I
NEVER EXPECTED TO FEEL THIS WAY
By
Jackie Hogan
Like
most people born on the North Shore, I grew up Catholic.
Seven years in Catholic school, church on Sunday, confession,
plaid skirt, knee-highs, and visions of being the May
Queen. My grandmother prayed three rosaries a day and
believed French kissing was a sin. Catholic School repressed
my individuality. Sr. Agnes disapproved of my red shoes,
purple lip gloss, and certainly when I rolled my knee-highs
down to my ankles alien-style. Sr. Hiltruda informed
me that I was a "freak of nature" followed by "I don't
like you, but I love you." In those seven years, Fr.

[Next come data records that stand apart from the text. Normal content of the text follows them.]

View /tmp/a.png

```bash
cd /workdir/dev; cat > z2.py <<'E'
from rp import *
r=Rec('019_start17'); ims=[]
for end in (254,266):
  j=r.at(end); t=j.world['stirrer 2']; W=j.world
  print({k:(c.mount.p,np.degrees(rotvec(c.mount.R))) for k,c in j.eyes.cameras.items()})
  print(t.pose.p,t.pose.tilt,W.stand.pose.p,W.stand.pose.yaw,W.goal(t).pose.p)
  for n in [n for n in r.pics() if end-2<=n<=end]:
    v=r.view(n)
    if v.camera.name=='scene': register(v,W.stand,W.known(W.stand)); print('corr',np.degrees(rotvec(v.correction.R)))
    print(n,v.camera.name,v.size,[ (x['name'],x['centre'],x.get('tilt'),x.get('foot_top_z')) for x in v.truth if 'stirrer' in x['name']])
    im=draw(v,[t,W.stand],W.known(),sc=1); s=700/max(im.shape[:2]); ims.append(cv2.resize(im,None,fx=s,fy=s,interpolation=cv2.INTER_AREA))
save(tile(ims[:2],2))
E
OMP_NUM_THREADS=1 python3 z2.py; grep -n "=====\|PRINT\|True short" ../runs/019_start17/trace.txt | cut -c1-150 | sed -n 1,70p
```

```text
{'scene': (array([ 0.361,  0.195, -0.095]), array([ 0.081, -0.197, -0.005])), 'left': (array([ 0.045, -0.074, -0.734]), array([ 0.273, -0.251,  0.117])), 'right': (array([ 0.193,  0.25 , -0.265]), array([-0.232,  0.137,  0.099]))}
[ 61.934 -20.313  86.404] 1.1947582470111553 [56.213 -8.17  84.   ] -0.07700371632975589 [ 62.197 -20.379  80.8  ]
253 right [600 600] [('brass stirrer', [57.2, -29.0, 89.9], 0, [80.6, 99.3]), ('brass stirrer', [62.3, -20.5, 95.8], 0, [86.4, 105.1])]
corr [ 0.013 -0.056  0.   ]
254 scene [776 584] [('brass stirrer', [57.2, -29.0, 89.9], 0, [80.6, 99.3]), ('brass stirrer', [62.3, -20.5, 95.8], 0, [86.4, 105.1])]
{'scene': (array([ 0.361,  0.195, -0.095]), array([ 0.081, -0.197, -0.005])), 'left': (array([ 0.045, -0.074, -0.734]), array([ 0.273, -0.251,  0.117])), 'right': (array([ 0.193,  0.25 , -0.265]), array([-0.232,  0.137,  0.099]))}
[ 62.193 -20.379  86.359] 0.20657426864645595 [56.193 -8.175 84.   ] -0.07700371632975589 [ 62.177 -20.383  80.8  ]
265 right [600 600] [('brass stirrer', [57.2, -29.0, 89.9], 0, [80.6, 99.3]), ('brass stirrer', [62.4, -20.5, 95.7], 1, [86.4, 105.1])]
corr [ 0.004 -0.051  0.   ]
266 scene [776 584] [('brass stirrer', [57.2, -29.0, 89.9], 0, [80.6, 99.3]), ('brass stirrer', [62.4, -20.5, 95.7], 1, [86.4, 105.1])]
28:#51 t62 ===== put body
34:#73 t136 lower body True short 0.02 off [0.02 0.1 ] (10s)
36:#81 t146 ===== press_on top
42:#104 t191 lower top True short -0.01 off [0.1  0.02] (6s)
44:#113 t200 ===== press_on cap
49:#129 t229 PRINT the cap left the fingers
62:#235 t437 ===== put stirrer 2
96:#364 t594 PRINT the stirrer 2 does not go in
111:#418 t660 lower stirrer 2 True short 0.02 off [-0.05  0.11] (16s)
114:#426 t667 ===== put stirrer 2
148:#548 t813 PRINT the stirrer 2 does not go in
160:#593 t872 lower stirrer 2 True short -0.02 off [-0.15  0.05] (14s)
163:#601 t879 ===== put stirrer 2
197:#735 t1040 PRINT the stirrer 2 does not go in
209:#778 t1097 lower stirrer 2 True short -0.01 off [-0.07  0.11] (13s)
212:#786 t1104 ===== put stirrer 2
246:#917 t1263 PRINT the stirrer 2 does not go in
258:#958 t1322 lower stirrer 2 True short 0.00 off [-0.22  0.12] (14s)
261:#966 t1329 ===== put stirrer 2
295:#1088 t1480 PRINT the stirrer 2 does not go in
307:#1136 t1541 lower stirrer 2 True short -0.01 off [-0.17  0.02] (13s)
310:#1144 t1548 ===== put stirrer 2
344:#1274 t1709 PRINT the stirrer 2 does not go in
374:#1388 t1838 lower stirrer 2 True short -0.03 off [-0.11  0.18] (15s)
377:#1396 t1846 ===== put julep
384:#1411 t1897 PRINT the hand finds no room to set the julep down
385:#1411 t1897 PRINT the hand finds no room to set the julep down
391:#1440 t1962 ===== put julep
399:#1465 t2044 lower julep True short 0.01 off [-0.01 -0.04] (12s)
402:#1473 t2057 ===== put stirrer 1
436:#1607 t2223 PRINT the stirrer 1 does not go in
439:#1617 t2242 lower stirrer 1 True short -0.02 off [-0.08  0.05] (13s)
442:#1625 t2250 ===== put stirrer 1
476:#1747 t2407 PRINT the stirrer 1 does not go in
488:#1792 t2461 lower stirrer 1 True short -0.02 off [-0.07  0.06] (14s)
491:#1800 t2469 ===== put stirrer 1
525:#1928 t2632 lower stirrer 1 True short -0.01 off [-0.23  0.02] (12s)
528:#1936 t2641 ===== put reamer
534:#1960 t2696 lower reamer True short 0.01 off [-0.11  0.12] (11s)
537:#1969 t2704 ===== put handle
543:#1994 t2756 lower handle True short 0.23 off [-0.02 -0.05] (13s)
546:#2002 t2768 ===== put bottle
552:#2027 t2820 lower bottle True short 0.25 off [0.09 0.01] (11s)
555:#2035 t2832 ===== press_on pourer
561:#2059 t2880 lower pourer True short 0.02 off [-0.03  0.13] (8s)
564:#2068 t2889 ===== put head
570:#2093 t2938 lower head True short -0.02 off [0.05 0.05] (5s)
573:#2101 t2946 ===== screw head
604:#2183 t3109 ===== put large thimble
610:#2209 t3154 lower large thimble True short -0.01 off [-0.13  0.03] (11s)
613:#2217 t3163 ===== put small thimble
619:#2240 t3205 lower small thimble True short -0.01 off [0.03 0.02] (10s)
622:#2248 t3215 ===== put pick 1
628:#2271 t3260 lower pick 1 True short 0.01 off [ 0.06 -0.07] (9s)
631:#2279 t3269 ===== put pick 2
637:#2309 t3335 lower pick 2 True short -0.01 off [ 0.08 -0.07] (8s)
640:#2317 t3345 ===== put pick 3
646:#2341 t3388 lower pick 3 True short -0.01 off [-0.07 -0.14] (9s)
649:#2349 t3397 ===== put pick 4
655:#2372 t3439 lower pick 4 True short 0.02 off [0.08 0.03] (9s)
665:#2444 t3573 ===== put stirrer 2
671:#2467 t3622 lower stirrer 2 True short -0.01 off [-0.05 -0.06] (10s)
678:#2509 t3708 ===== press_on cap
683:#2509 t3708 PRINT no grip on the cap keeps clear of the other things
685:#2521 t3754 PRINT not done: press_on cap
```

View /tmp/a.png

MacLaughlin never said a word to me outside the confession
box. I actually believed God reserved a spot in hell
for me because I shared my communion with a girl who
hadn't made her First Holy Communion yet. Church bored
me beyond belief and I hummed the hymns in my head to
pass the time. Being Catholic did not support me as
a child and I remain bitter. When I graduated from parochial
school in 8th grade, I packed away my rosary beads and
kissed Catholicism good-bye. Since then, I've evolved
from a uniformed girl in knee-highs to a spiritual urban
hipster who embraces all of humanity (if I do say so
myself).
I
came to the Mass of Rededication to work. I'm a videographer
and was hired to record the Mass. For the past year
now, I've been recording and editing footage from different
events in response to the crisis, including the Solidarity
March shown at the first VOTF conference. I recently
committed myself to producing a full length documentary
on the crisis, a project I hope will be an instrument
of healing for survivors, hurt Catholics and anyone
who has been affected by what has happened. Recording
the Mass of Rededication was not part of the documentary,
although I was very interested in witnessing the event.
I
did not intend nor want to work on this documentary.
I was hired multiple times for small projects. Obviously,
the subject matter is of great importance and I felt
honored to be given the opportunity - more importantly,
the trust. But there was the whole "Catholic" thing,
the bad taste in my mouth, the salt in my wounds, the
"common" folk sitting in rows while one big important
male preached from the front. And where was the voice
of the children?
Over
the course of this year, I softened. I began to feel
connected, compassionate, and committed. The words of
one survivor will change you forever - that's what happened
to me (and it wasn't just one survivor, it was many).
I know how much being Catholic hurt me as a child and
my trite complaints are pale in the shadow of what survivors
have endured. Also, I couldn't believe the number of
Catholics devoting incredible amounts of time and energy
to supporting survivors. Catholics who were not victimized
and who did not have family members who were victimized
- Catholics who were simply ordinary people committed
to creating extraordinary changes.
It
became obvious that the events I had been documenting
would weave into a story that could benefit many people.
Since I began working on this documentary, my life has
been graced with many gifts and opportunities. In a
few short months, I had support from advocates and survivors,
donated office space, approval from the Center for Independent
Documentary, and three incredible interns. I knew from
the events unfolding I made the right decision and that
spirit flowed through me, but I felt something was missing.
In my 29 years, I've never once felt devoid of spirituality,
but when I kissed the Church good-bye, I must have left
Jesus behind too because that's what was missing.
How
could I possibly be working on a documentary about the
clergy sexual abuse scandal without connecting with
Jesus?
Reluctantly,
I included Jesus in my prayers for the first time of
my own volition and not because it was what I was supposed
to do. I prayed to Jesus because I wanted to and believe
me when I tell you that it was not easy. It's even harder
to share it with you now. I prayed to feel the love
of Christ within me and that my work would be an instrument
of His will. I prayed that I use my will with a clear
intent for the benefit of everyone concerned.
The
connection began on Good Friday. Again, I was working,
this time on the documentary. While I was recording
the Stations of the Cross at the Chancery, I began to
feel heavy, tired, emotional, and even tearful. I went
home and cried. I spent the rest of the day in a quiet
solitude. I called a friend who is also a teacher and
asked how I could connect with Jesus. She told me to
pray.
While
I was recording the Mass of Rededication, I began to
feel a beautiful energy within the room. I was resistant
to this feeling because I still do not like church.
When I pray in a group, I prefer sitting in a circle.
I began to accept that everyone in the church was there
because they wanted to be there, they believed in the
importance of their actions, and they share a vision
for the future. Someone wept and a wave of emotion flowed
through me. I was no longer just working. I was part
of something much greater than me and I could feel this
very clearly. I felt Jesus in the room with all of us
and I was grateful. I received communion for the first
time in over ten years.
My
prayer now is to integrate a relationship with Jesus
into my daily walk and my work, to join my walk with
my work. I'm honored to be part of this transformation,
to contribute in what I hope is a meaningful way, and
I thank all of you for your continued efforts.